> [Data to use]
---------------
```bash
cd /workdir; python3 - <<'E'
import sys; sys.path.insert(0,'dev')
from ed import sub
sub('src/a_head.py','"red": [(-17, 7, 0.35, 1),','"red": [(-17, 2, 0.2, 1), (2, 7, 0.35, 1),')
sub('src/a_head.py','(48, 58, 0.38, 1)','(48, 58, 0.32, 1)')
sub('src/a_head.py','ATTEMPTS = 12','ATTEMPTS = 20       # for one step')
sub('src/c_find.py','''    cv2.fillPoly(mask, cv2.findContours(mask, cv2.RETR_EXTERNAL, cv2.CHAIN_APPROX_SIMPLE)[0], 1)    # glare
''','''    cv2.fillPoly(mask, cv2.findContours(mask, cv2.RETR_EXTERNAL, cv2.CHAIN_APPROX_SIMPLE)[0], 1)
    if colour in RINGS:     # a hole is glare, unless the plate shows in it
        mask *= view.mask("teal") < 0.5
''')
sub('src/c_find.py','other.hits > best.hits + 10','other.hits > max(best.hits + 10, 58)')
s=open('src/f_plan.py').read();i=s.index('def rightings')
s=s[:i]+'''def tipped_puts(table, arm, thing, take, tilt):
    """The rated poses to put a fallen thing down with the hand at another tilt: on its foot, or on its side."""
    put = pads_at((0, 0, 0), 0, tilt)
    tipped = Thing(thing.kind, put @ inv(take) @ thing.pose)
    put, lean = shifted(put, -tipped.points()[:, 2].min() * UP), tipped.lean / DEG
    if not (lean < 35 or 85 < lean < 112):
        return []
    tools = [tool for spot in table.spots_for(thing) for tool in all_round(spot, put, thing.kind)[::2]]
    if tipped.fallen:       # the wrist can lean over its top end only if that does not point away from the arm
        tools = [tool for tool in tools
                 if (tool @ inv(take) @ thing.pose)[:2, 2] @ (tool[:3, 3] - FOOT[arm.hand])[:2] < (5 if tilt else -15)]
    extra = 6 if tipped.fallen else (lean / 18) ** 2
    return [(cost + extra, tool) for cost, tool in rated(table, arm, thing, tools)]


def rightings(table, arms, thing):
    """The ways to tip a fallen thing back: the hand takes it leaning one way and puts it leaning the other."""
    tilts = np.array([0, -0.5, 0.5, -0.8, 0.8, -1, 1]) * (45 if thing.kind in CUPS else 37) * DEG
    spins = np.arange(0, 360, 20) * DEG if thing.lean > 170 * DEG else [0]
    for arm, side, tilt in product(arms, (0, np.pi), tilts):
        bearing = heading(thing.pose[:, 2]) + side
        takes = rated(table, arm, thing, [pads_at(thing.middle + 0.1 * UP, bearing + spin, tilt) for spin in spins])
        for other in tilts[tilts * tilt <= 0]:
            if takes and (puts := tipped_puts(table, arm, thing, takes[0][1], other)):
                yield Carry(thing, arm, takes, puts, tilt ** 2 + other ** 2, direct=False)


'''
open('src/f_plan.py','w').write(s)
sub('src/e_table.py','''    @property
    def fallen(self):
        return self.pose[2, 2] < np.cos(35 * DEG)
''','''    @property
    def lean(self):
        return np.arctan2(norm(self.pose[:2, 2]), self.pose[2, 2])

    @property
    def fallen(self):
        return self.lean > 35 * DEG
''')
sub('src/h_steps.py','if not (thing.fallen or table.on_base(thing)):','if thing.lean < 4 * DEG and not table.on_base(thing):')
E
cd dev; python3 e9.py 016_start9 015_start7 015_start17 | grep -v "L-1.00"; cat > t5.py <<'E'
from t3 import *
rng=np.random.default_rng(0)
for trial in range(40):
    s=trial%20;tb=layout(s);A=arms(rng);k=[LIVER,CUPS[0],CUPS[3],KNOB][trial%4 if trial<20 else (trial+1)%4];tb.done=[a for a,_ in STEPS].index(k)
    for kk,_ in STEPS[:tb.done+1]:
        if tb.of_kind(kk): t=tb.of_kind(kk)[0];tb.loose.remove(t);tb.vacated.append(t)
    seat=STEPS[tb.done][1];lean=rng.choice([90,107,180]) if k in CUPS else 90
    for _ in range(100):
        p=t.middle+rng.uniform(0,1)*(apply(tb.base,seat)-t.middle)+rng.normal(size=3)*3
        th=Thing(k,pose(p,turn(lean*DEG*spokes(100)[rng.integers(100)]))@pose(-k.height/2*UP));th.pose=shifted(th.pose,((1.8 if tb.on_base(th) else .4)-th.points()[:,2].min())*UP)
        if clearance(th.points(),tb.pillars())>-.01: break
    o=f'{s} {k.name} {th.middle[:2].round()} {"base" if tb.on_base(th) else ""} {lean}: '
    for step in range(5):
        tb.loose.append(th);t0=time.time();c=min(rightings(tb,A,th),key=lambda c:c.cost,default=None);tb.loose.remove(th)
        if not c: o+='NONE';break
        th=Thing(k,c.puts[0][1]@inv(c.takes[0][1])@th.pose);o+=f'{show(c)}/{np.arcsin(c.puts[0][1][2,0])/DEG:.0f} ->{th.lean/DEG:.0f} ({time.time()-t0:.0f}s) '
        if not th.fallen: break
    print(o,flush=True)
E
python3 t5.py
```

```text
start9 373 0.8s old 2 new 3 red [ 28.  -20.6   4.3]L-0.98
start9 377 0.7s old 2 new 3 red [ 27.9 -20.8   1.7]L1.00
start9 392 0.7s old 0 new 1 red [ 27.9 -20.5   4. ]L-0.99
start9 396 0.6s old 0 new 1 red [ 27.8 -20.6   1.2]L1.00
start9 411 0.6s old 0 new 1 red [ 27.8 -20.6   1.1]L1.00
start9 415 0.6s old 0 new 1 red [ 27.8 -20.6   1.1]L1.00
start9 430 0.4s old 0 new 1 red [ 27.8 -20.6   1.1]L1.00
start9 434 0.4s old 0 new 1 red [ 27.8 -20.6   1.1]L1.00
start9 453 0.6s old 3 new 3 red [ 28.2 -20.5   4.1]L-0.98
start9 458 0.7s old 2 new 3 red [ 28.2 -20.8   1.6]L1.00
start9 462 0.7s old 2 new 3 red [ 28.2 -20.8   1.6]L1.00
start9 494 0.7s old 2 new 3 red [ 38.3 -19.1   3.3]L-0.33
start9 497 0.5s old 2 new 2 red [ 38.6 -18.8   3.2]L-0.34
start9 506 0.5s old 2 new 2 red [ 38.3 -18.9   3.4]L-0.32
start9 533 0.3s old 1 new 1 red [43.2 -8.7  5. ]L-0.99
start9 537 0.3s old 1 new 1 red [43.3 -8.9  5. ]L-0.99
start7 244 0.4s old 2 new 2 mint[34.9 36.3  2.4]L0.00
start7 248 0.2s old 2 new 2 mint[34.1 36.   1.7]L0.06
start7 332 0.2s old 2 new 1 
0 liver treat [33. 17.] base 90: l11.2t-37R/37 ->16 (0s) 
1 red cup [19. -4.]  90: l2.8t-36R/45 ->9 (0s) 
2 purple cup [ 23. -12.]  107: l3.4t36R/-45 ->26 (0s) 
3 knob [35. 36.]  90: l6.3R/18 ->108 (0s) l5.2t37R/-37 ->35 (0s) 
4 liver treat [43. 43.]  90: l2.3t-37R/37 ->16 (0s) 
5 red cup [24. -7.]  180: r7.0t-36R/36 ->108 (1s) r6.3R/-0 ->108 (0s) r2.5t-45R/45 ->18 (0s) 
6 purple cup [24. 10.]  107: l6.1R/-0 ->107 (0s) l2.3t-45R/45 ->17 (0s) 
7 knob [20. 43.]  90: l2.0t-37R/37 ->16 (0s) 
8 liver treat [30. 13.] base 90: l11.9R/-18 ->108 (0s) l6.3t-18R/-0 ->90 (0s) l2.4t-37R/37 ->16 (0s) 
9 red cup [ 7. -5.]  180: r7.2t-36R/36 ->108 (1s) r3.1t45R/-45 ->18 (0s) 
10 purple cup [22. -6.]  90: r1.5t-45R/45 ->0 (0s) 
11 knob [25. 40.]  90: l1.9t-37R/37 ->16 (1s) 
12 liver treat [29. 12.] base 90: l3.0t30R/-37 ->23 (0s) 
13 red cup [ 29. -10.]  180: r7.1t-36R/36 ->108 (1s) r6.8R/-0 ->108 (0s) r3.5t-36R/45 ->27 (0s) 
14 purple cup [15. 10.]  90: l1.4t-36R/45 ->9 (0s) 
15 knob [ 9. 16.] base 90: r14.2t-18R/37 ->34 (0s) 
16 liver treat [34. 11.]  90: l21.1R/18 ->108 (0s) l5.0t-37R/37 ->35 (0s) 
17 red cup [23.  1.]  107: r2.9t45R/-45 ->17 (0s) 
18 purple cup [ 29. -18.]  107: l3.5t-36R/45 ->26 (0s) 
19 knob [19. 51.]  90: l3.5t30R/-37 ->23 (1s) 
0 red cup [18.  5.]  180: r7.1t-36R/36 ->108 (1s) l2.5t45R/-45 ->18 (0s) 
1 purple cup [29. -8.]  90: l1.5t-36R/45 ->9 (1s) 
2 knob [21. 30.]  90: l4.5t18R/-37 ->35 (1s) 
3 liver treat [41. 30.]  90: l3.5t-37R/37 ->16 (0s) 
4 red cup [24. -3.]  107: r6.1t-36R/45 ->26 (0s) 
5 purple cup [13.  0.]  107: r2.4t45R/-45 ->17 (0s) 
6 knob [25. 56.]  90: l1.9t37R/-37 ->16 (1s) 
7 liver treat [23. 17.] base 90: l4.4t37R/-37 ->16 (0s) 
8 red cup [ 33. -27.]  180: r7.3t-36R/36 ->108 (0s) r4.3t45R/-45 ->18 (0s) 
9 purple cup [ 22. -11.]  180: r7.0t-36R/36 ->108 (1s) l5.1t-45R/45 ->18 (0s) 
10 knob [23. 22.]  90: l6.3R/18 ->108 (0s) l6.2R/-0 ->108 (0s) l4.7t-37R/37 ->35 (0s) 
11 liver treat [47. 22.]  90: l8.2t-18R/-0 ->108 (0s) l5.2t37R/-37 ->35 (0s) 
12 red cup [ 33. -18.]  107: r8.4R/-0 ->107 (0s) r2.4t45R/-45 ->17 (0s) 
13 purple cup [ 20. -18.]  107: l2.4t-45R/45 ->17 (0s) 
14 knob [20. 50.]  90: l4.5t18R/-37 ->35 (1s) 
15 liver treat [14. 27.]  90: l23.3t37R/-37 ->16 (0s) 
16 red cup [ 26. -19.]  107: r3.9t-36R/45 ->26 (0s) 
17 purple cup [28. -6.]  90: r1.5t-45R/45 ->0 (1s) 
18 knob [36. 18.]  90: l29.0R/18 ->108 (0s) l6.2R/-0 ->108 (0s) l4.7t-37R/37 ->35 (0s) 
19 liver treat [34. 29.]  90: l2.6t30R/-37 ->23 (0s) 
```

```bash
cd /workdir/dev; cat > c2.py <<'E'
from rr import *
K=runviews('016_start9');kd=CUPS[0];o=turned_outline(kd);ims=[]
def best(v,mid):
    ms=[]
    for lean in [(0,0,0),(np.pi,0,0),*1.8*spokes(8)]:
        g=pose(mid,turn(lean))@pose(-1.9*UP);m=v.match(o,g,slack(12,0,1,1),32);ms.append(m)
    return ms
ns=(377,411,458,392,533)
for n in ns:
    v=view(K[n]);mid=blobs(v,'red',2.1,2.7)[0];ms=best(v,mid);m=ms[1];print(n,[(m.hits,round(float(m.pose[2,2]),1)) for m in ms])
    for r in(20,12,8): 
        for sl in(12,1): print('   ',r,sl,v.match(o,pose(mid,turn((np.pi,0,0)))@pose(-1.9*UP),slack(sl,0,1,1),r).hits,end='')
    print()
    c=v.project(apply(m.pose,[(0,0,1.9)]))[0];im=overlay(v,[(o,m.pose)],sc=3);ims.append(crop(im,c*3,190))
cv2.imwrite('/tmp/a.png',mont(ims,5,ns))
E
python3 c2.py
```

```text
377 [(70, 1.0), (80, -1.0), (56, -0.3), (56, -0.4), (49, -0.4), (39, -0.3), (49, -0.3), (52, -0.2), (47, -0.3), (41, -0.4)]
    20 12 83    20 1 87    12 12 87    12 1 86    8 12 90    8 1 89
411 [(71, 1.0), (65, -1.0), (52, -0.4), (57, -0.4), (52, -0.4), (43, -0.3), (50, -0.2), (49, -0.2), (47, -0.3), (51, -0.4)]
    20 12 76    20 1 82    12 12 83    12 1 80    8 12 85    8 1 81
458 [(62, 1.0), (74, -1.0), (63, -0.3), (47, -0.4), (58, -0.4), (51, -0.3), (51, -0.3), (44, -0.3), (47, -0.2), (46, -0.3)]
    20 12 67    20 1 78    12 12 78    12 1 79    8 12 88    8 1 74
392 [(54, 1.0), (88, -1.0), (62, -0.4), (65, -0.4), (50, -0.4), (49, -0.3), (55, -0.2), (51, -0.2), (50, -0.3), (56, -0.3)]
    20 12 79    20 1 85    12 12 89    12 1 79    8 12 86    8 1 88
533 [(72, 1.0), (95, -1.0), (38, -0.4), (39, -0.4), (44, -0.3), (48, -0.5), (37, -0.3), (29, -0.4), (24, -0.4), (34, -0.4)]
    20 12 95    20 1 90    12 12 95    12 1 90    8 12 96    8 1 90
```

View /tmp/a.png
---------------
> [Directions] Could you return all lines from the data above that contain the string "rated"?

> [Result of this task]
    """The rated poses to put a fallen thing down with the hand at another tilt: on its foot, or on its side."""
    return [(cost + extra, tool) for cost, tool in rated(table, arm, thing, tools)]
        takes = rated(table, arm, thing, [pads_at(thing.middle + 0.1 * UP, bearing + spin, tilt) for spin in spins])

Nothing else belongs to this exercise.